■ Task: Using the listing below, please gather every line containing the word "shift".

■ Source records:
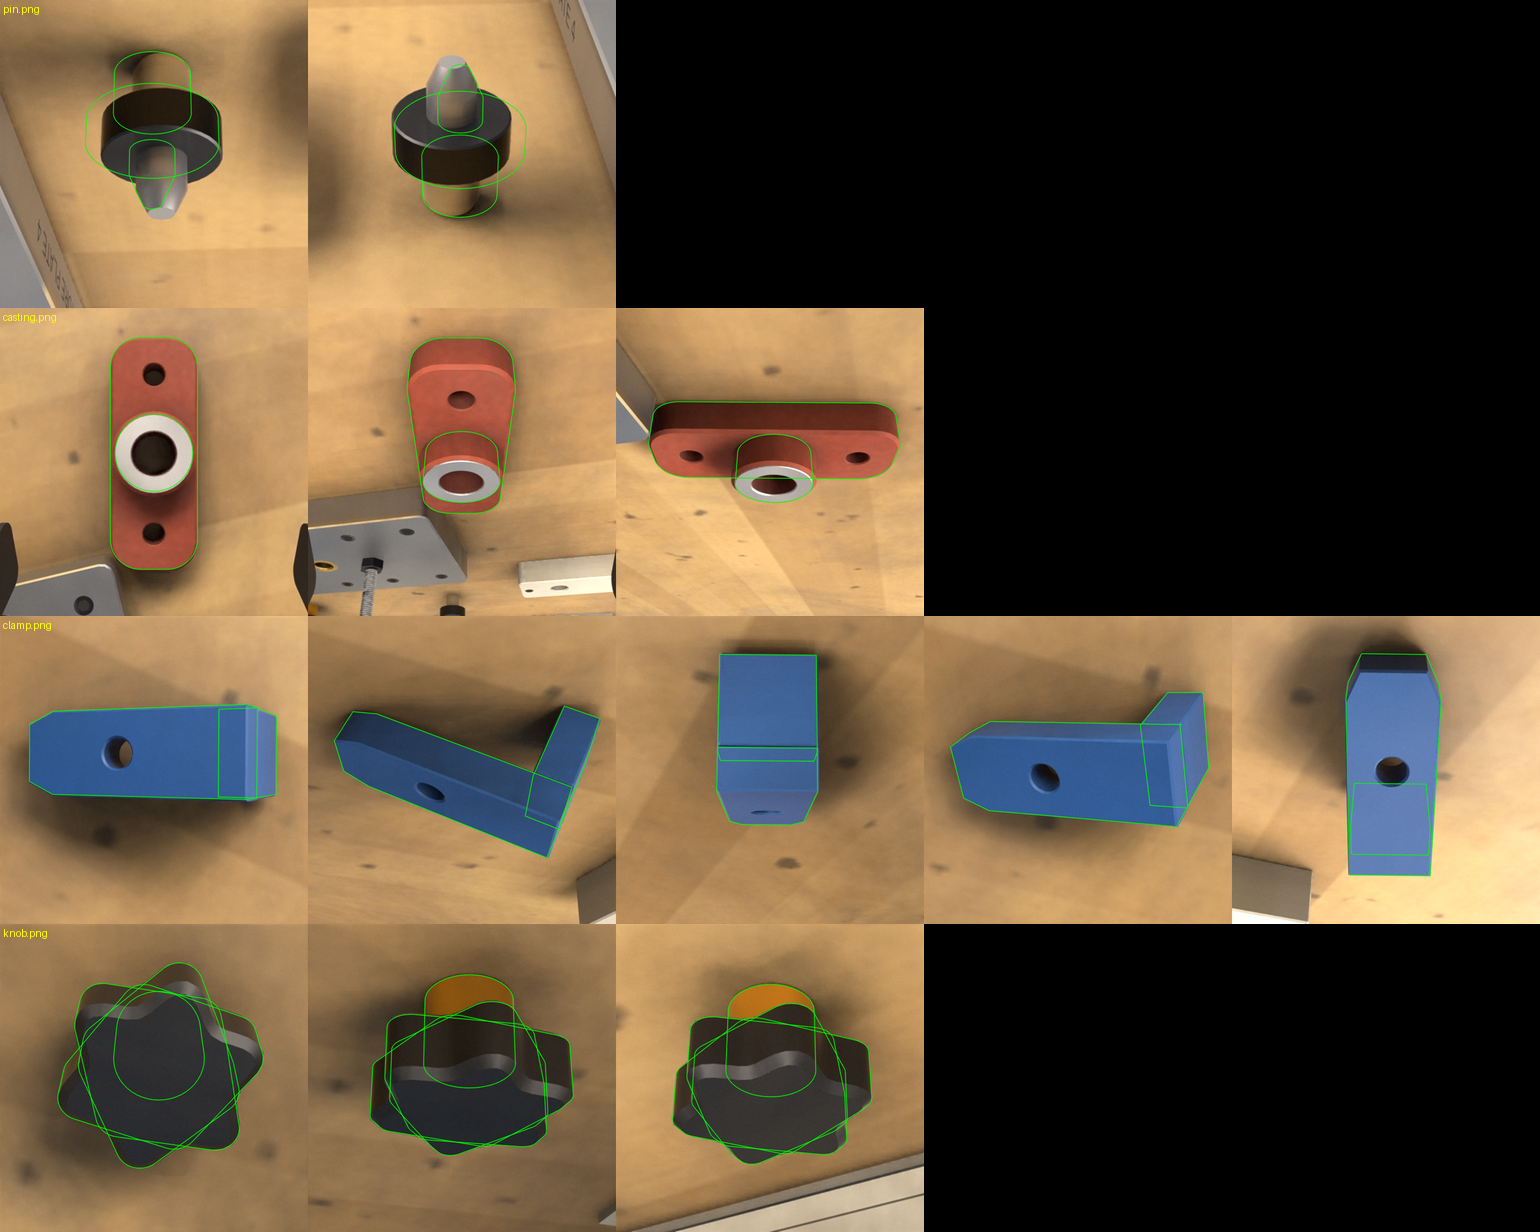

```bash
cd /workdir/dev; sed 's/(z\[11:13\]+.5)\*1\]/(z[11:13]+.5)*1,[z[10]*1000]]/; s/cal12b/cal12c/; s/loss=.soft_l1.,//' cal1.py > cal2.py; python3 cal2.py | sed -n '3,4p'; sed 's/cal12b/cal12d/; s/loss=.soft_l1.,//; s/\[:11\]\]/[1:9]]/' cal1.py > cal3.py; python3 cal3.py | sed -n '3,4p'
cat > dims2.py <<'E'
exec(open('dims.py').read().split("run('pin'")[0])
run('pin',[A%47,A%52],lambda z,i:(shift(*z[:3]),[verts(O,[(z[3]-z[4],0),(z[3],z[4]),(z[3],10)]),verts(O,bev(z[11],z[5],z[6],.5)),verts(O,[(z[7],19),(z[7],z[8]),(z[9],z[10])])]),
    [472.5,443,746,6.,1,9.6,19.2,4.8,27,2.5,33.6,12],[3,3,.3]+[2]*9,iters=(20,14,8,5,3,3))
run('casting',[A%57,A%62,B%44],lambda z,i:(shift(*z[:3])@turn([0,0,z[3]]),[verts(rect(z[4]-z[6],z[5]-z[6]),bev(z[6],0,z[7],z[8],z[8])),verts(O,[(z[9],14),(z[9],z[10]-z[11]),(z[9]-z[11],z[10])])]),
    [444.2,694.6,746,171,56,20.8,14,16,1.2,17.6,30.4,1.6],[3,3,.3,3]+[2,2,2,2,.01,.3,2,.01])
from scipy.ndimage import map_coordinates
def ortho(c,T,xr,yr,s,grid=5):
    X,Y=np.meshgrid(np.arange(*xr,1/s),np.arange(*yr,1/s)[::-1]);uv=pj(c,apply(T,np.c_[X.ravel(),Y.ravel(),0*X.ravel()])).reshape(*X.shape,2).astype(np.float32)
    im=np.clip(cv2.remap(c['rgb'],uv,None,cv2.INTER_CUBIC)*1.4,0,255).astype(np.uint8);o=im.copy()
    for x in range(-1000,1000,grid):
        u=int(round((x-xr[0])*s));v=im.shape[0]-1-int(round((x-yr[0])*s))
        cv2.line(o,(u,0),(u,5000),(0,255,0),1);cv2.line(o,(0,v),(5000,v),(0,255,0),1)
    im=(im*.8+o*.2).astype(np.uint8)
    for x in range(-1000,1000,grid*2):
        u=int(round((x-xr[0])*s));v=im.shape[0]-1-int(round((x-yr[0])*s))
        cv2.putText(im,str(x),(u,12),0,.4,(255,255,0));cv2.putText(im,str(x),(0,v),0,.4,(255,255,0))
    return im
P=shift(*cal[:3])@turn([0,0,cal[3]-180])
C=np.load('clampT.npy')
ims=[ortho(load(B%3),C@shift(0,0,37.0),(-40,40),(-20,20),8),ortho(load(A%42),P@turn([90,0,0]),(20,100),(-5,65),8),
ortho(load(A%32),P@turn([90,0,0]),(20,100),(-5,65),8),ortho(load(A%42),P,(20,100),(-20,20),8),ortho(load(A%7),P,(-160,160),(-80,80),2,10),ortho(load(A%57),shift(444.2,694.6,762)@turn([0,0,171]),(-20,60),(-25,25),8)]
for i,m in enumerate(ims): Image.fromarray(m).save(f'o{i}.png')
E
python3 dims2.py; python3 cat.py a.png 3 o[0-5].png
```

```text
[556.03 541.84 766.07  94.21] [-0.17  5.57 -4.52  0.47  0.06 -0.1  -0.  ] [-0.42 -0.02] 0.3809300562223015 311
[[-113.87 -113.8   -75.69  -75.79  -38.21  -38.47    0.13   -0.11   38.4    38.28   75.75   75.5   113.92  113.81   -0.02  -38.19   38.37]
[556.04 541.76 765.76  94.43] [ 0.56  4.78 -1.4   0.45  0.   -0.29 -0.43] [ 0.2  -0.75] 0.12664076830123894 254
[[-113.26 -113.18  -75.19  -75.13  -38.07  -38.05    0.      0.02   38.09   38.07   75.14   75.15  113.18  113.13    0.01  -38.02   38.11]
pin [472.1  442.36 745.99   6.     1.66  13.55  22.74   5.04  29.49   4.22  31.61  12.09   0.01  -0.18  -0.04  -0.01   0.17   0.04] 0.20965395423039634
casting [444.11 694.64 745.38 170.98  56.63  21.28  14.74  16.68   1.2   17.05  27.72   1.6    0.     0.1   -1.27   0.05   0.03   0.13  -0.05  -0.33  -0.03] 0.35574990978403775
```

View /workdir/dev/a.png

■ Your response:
run('pin',[A%47,A%52],lambda z,i:(shift(*z[:3]),[verts(O,[(z[3]-z[4],0),(z[3],z[4]),(z[3],10)]),verts(O,bev(z[11],z[5],z[6],.5)),verts(O,[(z[7],19),(z[7],z[8]),(z[9],z[10])])]),
run('casting',[A%57,A%62,B%44],lambda z,i:(shift(*z[:3])@turn([0,0,z[3]]),[verts(rect(z[4]-z[6],z[5]-z[6]),bev(z[6],0,z[7],z[8],z[8])),verts(O,[(z[9],14),(z[9],z[10]-z[11]),(z[9]-z[11],z[10])])]),
P=shift(*cal[:3])@turn([0,0,cal[3]-180])
ims=[ortho(load(B%3),C@shift(0,0,37.0),(-40,40),(-20,20),8),ortho(load(A%42),P@turn([90,0,0]),(20,100),(-5,65),8),
ortho(load(A%32),P@turn([90,0,0]),(20,100),(-5,65),8),ortho(load(A%42),P,(20,100),(-20,20),8),ortho(load(A%7),P,(-160,160),(-80,80),2,10),ortho(load(A%57),shift(444.2,694.6,762)@turn([0,0,171]),(-20,60),(-25,25),8)]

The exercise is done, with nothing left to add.